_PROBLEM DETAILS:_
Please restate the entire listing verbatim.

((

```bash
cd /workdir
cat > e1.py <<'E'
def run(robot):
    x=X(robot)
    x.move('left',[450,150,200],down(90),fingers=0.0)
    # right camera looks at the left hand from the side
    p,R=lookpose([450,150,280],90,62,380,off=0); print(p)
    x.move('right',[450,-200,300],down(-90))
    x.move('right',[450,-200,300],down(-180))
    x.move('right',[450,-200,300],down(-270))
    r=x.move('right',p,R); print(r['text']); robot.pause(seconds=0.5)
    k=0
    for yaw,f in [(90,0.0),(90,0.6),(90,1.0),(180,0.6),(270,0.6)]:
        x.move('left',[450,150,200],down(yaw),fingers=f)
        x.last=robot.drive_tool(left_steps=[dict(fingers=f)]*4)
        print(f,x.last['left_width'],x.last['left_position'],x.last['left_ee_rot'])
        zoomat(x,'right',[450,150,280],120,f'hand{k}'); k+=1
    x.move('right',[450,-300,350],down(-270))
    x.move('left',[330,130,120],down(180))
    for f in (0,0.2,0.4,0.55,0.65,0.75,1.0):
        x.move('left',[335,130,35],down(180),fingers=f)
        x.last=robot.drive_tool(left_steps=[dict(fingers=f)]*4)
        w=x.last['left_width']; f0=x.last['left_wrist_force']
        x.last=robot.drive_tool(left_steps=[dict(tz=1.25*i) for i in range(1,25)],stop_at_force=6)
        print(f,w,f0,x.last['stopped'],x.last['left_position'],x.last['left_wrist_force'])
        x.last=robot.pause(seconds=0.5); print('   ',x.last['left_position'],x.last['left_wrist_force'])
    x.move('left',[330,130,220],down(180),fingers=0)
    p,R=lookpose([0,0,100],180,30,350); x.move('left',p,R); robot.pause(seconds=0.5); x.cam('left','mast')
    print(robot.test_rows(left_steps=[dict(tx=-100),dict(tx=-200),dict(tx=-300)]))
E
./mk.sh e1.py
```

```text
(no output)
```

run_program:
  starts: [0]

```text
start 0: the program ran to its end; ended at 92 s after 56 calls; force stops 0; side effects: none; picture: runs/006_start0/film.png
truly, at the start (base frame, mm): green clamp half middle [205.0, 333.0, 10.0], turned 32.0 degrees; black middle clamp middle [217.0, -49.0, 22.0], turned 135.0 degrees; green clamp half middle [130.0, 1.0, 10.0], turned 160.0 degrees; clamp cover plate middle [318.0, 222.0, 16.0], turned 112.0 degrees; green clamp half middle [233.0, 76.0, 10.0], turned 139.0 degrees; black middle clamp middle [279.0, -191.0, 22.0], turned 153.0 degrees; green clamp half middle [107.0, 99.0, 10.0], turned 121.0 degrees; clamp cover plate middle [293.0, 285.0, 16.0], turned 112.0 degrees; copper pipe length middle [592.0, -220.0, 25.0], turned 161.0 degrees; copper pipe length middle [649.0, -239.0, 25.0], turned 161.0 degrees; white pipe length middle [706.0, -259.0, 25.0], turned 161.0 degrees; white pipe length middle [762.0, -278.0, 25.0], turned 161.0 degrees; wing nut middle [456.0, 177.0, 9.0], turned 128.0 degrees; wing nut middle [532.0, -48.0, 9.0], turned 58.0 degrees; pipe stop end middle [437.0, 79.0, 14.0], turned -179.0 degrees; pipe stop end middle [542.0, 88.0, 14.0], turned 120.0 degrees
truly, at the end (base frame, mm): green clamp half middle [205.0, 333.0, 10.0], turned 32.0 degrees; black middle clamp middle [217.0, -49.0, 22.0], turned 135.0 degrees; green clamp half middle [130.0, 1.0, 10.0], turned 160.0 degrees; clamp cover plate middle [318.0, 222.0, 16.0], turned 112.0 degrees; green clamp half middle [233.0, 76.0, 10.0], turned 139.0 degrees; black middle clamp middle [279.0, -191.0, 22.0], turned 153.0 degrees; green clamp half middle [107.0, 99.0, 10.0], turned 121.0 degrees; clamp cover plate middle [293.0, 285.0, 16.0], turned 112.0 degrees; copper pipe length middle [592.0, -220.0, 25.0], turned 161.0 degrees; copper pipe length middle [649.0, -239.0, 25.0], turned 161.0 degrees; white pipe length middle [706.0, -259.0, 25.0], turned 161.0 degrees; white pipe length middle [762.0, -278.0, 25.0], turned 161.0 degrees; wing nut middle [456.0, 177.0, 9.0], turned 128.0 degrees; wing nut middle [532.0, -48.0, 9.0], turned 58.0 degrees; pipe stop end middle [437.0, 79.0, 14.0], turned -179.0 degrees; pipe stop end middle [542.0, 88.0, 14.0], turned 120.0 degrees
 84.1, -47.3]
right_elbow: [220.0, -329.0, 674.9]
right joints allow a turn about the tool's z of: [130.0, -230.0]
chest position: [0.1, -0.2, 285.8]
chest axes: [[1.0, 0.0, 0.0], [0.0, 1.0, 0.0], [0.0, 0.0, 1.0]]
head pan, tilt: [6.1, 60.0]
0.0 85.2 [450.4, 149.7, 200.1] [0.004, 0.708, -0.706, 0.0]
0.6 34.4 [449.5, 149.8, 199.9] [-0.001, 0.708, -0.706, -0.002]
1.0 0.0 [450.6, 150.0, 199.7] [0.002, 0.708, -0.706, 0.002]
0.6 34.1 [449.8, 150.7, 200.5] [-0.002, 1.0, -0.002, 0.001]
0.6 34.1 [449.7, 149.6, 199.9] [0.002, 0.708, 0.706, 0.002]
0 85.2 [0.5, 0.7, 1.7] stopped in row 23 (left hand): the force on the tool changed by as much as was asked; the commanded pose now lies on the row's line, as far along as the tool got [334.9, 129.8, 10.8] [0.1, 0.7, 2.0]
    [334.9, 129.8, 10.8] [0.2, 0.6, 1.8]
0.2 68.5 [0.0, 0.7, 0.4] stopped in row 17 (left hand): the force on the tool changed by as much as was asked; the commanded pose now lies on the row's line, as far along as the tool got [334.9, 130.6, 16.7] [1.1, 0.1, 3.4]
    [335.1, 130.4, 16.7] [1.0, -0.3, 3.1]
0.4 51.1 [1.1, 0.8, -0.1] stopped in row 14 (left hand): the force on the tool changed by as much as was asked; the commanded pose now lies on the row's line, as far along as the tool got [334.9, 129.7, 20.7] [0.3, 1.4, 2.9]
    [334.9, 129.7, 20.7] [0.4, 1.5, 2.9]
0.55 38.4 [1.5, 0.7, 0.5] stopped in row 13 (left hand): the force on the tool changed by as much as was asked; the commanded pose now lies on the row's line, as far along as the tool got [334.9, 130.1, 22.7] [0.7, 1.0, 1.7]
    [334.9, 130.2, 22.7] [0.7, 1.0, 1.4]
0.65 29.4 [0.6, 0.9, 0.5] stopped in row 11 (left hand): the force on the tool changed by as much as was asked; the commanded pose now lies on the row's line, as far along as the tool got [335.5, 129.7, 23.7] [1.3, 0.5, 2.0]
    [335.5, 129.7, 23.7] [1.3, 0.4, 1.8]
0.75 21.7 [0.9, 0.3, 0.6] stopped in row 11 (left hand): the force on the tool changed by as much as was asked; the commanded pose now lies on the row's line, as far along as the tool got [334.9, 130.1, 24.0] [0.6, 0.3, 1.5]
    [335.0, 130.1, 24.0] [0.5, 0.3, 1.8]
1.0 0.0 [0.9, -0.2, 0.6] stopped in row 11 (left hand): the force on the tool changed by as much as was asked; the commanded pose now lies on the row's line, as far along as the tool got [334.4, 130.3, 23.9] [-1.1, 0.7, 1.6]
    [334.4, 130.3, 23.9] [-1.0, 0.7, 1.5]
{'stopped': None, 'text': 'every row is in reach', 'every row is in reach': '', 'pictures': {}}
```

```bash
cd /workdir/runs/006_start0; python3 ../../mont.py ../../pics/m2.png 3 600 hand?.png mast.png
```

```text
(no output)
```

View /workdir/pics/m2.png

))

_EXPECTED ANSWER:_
```bash
cd /workdir
cat > e1.py <<'E'
def run(robot):
    x=X(robot)
    x.move('left',[450,150,200],down(90),fingers=0.0)
    # right camera looks at the left hand from the side
    p,R=lookpose([450,150,280],90,62,380,off=0); print(p)
    x.move('right',[450,-200,300],down(-90))
    x.move('right',[450,-200,300],down(-180))
    x.move('right',[450,-200,300],down(-270))
    r=x.move('right',p,R); print(r['text']); robot.pause(seconds=0.5)
    k=0
    for yaw,f in [(90,0.0),(90,0.6),(90,1.0),(180,0.6),(270,0.6)]:
        x.move('left',[450,150,200],down(yaw),fingers=f)
        x.last=robot.drive_tool(left_steps=[dict(fingers=f)]*4)
        print(f,x.last['left_width'],x.last['left_position'],x.last['left_ee_rot'])
        zoomat(x,'right',[450,150,280],120,f'hand{k}'); k+=1
    x.move('right',[450,-300,350],down(-270))
    x.move('left',[330,130,120],down(180))
    for f in (0,0.2,0.4,0.55,0.65,0.75,1.0):
        x.move('left',[335,130,35],down(180),fingers=f)
        x.last=robot.drive_tool(left_steps=[dict(fingers=f)]*4)
        w=x.last['left_width']; f0=x.last['left_wrist_force']
        x.last=robot.drive_tool(left_steps=[dict(tz=1.25*i) for i in range(1,25)],stop_at_force=6)
        print(f,w,f0,x.last['stopped'],x.last['left_position'],x.last['left_wrist_force'])
        x.last=robot.pause(seconds=0.5); print('   ',x.last['left_position'],x.last['left_wrist_force'])
    x.move('left',[330,130,220],down(180),fingers=0)
    p,R=lookpose([0,0,100],180,30,350); x.move('left',p,R); robot.pause(seconds=0.5); x.cam('left','mast')
    print(robot.test_rows(left_steps=[dict(tx=-100),dict(tx=-200),dict(tx=-300)]))
E
./mk.sh e1.py
```

```text
(no output)
```

run_program:
  starts: [0]

```text
start 0: the program ran to its end; ended at 92 s after 56 calls; force stops 0; side effects: none; picture: runs/006_start0/film.png
truly, at the start (base frame, mm): green clamp half middle [205.0, 333.0, 10.0], turned 32.0 degrees; black middle clamp middle [217.0, -49.0, 22.0], turned 135.0 degrees; green clamp half middle [130.0, 1.0, 10.0], turned 160.0 degrees; clamp cover plate middle [318.0, 222.0, 16.0], turned 112.0 degrees; green clamp half middle [233.0, 76.0, 10.0], turned 139.0 degrees; black middle clamp middle [279.0, -191.0, 22.0], turned 153.0 degrees; green clamp half middle [107.0, 99.0, 10.0], turned 121.0 degrees; clamp cover plate middle [293.0, 285.0, 16.0], turned 112.0 degrees; copper pipe length middle [592.0, -220.0, 25.0], turned 161.0 degrees; copper pipe length middle [649.0, -239.0, 25.0], turned 161.0 degrees; white pipe length middle [706.0, -259.0, 25.0], turned 161.0 degrees; white pipe length middle [762.0, -278.0, 25.0], turned 161.0 degrees; wing nut middle [456.0, 177.0, 9.0], turned 128.0 degrees; wing nut middle [532.0, -48.0, 9.0], turned 58.0 degrees; pipe stop end middle [437.0, 79.0, 14.0], turned -179.0 degrees; pipe stop end middle [542.0, 88.0, 14.0], turned 120.0 degrees
truly, at the end (base frame, mm): green clamp half middle [205.0, 333.0, 10.0], turned 32.0 degrees; black middle clamp middle [217.0, -49.0, 22.0], turned 135.0 degrees; green clamp half middle [130.0, 1.0, 10.0], turned 160.0 degrees; clamp cover plate middle [318.0, 222.0, 16.0], turned 112.0 degrees; green clamp half middle [233.0, 76.0, 10.0], turned 139.0 degrees; black middle clamp middle [279.0, -191.0, 22.0], turned 153.0 degrees; green clamp half middle [107.0, 99.0, 10.0], turned 121.0 degrees; clamp cover plate middle [293.0, 285.0, 16.0], turned 112.0 degrees; copper pipe length middle [592.0, -220.0, 25.0], turned 161.0 degrees; copper pipe length middle [649.0, -239.0, 25.0], turned 161.0 degrees; white pipe length middle [706.0, -259.0, 25.0], turned 161.0 degrees; white pipe length middle [762.0, -278.0, 25.0], turned 161.0 degrees; wing nut middle [456.0, 177.0, 9.0], turned 128.0 degrees; wing nut middle [532.0, -48.0, 9.0], turned 58.0 degrees; pipe stop end middle [437.0, 79.0, 14.0], turned -179.0 degrees; pipe stop end middle [542.0, 88.0, 14.0], turned 120.0 degrees
 84.1, -47.3]
right_elbow: [220.0, -329.0, 674.9]
right joints allow a turn about the tool's z of: [130.0, -230.0]
chest position: [0.1, -0.2, 285.8]
chest axes: [[1.0, 0.0, 0.0], [0.0, 1.0, 0.0], [0.0, 0.0, 1.0]]
head pan, tilt: [6.1, 60.0]
0.0 85.2 [450.4, 149.7, 200.1] [0.004, 0.708, -0.706, 0.0]
0.6 34.4 [449.5, 149.8, 199.9] [-0.001, 0.708, -0.706, -0.002]
1.0 0.0 [450.6, 150.0, 199.7] [0.002, 0.708, -0.706, 0.002]
0.6 34.1 [449.8, 150.7, 200.5] [-0.002, 1.0, -0.002, 0.001]
0.6 34.1 [449.7, 149.6, 199.9] [0.002, 0.708, 0.706, 0.002]
0 85.2 [0.5, 0.7, 1.7] stopped in row 23 (left hand): the force on the tool changed by as much as was asked; the commanded pose now lies on the row's line, as far along as the tool got [334.9, 129.8, 10.8] [0.1, 0.7, 2.0]
    [334.9, 129.8, 10.8] [0.2, 0.6, 1.8]
0.2 68.5 [0.0, 0.7, 0.4] stopped in row 17 (left hand): the force on the tool changed by as much as was asked; the commanded pose now lies on the row's line, as far along as the tool got [334.9, 130.6, 16.7] [1.1, 0.1, 3.4]
    [335.1, 130.4, 16.7] [1.0, -0.3, 3.1]
0.4 51.1 [1.1, 0.8, -0.1] stopped in row 14 (left hand): the force on the tool changed by as much as was asked; the commanded pose now lies on the row's line, as far along as the tool got [334.9, 129.7, 20.7] [0.3, 1.4, 2.9]
    [334.9, 129.7, 20.7] [0.4, 1.5, 2.9]
0.55 38.4 [1.5, 0.7, 0.5] stopped in row 13 (left hand): the force on the tool changed by as much as was asked; the commanded pose now lies on the row's line, as far along as the tool got [334.9, 130.1, 22.7] [0.7, 1.0, 1.7]
    [334.9, 130.2, 22.7] [0.7, 1.0, 1.4]
0.65 29.4 [0.6, 0.9, 0.5] stopped in row 11 (left hand): the force on the tool changed by as much as was asked; the commanded pose now lies on the row's line, as far along as the tool got [335.5, 129.7, 23.7] [1.3, 0.5, 2.0]
    [335.5, 129.7, 23.7] [1.3, 0.4, 1.8]
0.75 21.7 [0.9, 0.3, 0.6] stopped in row 11 (left hand): the force on the tool changed by as much as was asked; the commanded pose now lies on the row's line, as far along as the tool got [334.9, 130.1, 24.0] [0.6, 0.3, 1.5]
    [335.0, 130.1, 24.0] [0.5, 0.3, 1.8]
1.0 0.0 [0.9, -0.2, 0.6] stopped in row 11 (left hand): the force on the tool changed by as much as was asked; the commanded pose now lies on the row's line, as far along as the tool got [334.4, 130.3, 23.9] [-1.1, 0.7, 1.6]
    [334.4, 130.3, 23.9] [-1.0, 0.7, 1.5]
{'stopped': None, 'text': 'every row is in reach', 'every row is in reach': '', 'pictures': {}}
```

```bash
cd /workdir/runs/006_start0; python3 ../../mont.py ../../pics/m2.png 3 600 hand?.png mast.png
```

```text
(no output)
```

View /workdir/pics/m2.png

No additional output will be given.